BYŁY TRENER RUIZA O SŁABOŚCIACH I TAKTYCE NA JOSHUĘ: PULEW MA SZANSĘ
Jak pokonać Anthony'ego Joshuę (23-1, 21 KO)? Wzór podaje Manny Robles, były już trener Andy'ego Ruiza Jr.
Grubiutki, mały i niepozorny Meksykanin półtora roku temu pokonał AJ-a przed czasem i odebrał mu pasy IBF/WBA/WBO wagi ciężkiej. Stracił je jednak w rewanżu, gdy wszedł do ringu z ogromną nadwagą. Potem rozeszły się jego drogi z dotychczasowym szkoleniowcem. Panowie nie rozstali się w najlepszych stosunkach. Robles wierzy jednak w schemat, który sprawi championowi problemy za każdym razem.
- Jeśli uderzysz lewym prostym w klatkę piersiową, albo lewym na korpus, a potem uderzysz prawą ręką ponad jego lewą, wtedy według mnie Joshua jest trochę bezbronny. Widać to było również w potyczce z Powietkinem. On także trafił prawą ręką. Zresztą większość tych, którzy ranili Joshuę, robiło to właśnie prawą ręką, to klucz do sukcesu przeciwko niemu. Joshua powinien popracować nad tym elementem w obronie - przekonuje Robles.
- Joshua to świetny zawodnik i świetna osoba, bywa jednak nieco zbyt wrażliwy na ciosy rywali. Jest tylko człowiekiem i również popełnia błędy, które zresztą wykorzystaliśmy w czerwcu 2019 roku. Pojedynek z Pulewem wcale nie musi być dla niego spacerkiem.
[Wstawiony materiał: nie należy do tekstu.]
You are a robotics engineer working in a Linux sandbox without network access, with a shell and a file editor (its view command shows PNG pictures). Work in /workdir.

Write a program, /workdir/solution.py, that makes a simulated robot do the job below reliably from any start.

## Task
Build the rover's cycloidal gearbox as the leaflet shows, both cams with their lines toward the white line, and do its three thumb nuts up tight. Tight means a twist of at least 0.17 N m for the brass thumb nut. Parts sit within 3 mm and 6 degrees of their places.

Oczywiście Andy Ruiz jest dużo szybszy niż Pulew, ale z drugiej strony to bardzo doświadczony zawodnik i jeśli dokładnie przestudiowali boks Joshuy, to może mieć szansę - dodał ceniony w tym biznesie trener.
Wilder tez się złożył jak scyzoryk po ciosie Fury'ego w okolice skroni i ucha.